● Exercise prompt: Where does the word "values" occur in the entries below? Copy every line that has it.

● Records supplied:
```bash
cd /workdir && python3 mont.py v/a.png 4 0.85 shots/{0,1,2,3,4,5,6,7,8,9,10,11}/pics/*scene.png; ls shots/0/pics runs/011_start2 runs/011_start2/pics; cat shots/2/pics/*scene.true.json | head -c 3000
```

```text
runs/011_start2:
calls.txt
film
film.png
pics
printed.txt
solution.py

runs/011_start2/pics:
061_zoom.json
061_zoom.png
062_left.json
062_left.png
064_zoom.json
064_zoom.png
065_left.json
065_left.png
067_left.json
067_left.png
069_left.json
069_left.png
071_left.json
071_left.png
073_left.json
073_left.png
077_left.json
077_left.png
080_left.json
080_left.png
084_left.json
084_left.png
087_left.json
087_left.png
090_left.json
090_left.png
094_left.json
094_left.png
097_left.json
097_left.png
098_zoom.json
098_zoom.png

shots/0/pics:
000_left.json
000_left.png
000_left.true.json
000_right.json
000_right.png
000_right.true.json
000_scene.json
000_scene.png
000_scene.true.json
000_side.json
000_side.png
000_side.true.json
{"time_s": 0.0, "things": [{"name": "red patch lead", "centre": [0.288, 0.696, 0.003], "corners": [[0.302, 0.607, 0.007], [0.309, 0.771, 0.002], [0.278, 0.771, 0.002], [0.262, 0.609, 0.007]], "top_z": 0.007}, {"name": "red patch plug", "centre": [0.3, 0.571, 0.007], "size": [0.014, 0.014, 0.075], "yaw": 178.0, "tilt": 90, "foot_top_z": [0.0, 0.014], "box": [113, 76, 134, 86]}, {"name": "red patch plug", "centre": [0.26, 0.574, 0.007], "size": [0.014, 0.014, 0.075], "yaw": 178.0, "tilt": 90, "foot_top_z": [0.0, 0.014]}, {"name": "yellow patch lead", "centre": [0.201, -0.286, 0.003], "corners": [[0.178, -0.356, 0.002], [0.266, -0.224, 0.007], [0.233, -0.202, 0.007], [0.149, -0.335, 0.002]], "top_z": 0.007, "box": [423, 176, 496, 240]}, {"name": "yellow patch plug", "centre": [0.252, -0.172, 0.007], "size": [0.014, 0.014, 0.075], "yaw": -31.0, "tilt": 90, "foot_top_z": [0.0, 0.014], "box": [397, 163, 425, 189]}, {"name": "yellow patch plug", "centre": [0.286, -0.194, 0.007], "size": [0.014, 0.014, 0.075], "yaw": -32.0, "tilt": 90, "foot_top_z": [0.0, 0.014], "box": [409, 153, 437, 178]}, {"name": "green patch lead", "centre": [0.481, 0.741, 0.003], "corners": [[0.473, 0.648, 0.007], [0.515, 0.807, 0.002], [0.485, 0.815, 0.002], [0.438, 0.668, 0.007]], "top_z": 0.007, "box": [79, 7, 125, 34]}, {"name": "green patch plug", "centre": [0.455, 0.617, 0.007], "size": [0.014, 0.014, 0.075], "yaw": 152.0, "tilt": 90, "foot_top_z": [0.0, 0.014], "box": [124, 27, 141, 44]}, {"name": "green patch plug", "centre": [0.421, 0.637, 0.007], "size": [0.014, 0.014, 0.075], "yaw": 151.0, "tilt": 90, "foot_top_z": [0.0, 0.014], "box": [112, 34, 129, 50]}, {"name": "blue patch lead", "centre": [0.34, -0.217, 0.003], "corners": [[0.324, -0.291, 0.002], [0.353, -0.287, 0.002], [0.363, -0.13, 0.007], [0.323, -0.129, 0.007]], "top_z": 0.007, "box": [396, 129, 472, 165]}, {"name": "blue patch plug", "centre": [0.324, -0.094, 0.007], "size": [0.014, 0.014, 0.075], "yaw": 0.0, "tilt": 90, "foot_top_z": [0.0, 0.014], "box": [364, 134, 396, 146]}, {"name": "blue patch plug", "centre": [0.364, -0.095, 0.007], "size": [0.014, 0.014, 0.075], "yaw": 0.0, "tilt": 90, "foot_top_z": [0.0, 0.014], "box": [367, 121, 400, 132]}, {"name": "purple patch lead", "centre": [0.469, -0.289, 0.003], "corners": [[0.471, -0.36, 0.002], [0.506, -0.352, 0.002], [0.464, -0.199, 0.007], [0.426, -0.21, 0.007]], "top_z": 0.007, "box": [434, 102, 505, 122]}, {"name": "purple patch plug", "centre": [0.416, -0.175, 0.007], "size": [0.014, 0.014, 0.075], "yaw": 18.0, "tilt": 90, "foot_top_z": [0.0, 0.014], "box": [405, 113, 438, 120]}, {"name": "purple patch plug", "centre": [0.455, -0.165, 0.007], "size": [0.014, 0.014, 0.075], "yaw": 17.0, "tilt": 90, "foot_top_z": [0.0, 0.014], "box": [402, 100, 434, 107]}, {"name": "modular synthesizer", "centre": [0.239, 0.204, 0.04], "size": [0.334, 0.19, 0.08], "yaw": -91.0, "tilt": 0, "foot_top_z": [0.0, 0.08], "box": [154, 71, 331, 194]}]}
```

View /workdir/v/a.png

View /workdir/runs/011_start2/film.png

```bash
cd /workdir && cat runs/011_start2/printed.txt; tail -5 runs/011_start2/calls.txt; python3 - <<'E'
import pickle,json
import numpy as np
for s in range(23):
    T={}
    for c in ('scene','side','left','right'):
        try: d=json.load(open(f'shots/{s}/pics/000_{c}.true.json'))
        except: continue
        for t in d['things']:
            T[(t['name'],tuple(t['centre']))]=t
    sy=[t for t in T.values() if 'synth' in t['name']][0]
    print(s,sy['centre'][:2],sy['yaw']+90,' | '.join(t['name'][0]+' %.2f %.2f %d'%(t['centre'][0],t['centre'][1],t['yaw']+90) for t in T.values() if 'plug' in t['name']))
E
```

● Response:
    sy=[t for t in T.values() if 'synth' in t['name']][0]
    print(s,sy['centre'][:2],sy['yaw']+90,' | '.join(t['name'][0]+' %.2f %.2f %d'%(t['centre'][0],t['centre'][1],t['yaw']+90) for t in T.values() if 'plug' in t['name']))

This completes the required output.